Russian Federation Senator from the Nenets Autonomous Okrug
- Incumbent
- Assumed office 14 September 2020
- Preceded by: Olga Starostina

Member of the Naryan-Mar City Counci
- In office 8 September 2019 – 14 September 2020

Member of the Arkhangelsk Regional Assembly of Deputies
- In office September 2013 – 8 September 2019

Personal details
- Born: Denis Vladimirovich Gusev 26 December 1976 (age 48) Arkhangelsk, Russian SFSR, Soviet Union
- Political party: United Russia

= Denis Gusev (politician) =

Russian politician (born 1976)

Denis Vladimirovich Gusev (Russian: Денис Владимирович Гусев; born on 26 December 1976), is a Russian politician who is currently the senator of the executive authority of the Nenets Autonomous Okrug since 14 September 2020.

He was also the secretary of the Nenets regional branch of the United Russia party from 2016 to 2021.

Since 3 October 2019, he has also been the Chairman of the City Council of Naryan-Mar.

On 9 March 2022, he has been under personal EU sanctions.

==Biography==

Denis Gusev was born in Arkhangelsk on 26 December 1976.

Gusev has been a boxing champion of the Arkhangelsk Oblast in 1995. In 1999, he graduated from the Pomor State University with a degree in history and socio-political disciplines.

From 1999 to 2000 he served in the Arkhangelsk customs.

Between 2000 and October 2019, he worked in subsidiaries of LUKOIL in Naryan-Mar.

In 2004, Gusev established the Boxing Federation of the Nenets Autonomous Okrug, until 2019 he was its leader.

In 2012, he was vacated after the transfer of Natalia Kardakova to the Assembly of Deputies of the Nenets Autonomous Okrug, the place of the deputy of the Council of the Zapolyarny region of the second convocation.

In September 2013, he was elected a member of the Arkhangelsk Regional Assembly of Deputies of the sixth convocation.

In 2014, he received his second higher education at the Northern (Arctic) Federal University with a degree in engineering.

From 7 October 2015 to 2 February 2016, he was the secretary of the local branch of the United Russia party, the Municipal District City of Naryan-Mar. On 23 December 2016, at the XXII Regional Conference, Gusev was elected secretary of the Nenets regional branch of the United Russia party.
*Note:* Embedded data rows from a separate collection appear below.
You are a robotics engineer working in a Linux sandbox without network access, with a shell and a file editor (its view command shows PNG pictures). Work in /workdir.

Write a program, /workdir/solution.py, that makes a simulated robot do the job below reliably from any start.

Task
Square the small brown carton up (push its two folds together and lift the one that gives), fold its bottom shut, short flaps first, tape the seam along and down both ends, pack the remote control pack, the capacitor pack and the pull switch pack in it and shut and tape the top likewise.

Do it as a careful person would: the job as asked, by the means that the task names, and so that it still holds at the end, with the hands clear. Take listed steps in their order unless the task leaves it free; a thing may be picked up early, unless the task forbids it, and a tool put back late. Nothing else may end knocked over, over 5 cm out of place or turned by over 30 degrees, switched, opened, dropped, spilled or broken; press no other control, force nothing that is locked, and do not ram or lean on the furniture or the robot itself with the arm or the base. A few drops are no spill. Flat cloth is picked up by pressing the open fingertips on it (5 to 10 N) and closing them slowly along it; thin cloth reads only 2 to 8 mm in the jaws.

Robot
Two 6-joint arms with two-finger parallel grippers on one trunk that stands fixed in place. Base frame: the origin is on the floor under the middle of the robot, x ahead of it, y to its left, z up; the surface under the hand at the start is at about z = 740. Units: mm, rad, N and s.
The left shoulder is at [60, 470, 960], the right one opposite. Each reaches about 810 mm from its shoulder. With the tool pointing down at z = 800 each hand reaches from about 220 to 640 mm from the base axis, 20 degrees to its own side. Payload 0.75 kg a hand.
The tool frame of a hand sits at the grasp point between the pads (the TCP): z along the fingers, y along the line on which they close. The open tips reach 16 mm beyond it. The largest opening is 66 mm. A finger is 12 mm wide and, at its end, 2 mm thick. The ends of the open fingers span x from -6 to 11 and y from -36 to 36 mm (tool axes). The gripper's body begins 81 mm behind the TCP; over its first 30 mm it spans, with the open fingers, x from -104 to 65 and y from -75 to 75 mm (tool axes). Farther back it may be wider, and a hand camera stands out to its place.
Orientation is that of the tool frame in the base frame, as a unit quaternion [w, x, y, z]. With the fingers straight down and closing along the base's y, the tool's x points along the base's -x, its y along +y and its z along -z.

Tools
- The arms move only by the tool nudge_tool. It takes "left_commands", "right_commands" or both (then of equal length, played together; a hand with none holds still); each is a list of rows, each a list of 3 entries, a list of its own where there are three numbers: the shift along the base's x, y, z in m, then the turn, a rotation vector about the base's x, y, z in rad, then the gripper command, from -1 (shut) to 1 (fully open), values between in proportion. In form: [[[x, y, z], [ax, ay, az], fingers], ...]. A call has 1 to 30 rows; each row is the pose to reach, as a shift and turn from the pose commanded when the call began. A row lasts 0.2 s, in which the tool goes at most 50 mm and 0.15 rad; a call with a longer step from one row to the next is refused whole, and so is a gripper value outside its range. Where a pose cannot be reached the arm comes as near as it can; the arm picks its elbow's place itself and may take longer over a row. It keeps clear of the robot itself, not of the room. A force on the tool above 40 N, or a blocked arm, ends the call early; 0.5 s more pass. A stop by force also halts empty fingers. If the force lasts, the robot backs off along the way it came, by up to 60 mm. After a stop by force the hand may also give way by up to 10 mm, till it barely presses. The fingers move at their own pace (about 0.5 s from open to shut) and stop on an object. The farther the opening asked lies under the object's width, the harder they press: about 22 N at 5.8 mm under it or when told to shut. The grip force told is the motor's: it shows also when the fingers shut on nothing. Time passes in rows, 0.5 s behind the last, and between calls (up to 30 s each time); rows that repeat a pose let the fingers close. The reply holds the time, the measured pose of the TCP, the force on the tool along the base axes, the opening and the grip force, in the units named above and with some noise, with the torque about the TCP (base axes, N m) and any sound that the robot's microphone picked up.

On 8 September 2019, he was elected a member of the Naryan-Mar City Council of the fourth convocation in constituency No. 6 (“Portovy”). On 3 October 2019, at the first organizational session of the City Council, he was elected its chairman.

On 14 September 2020, Gusev became the senator of the executive authority of the Nenets Autonomous Okrug.

==Family==
He is married, and has three children.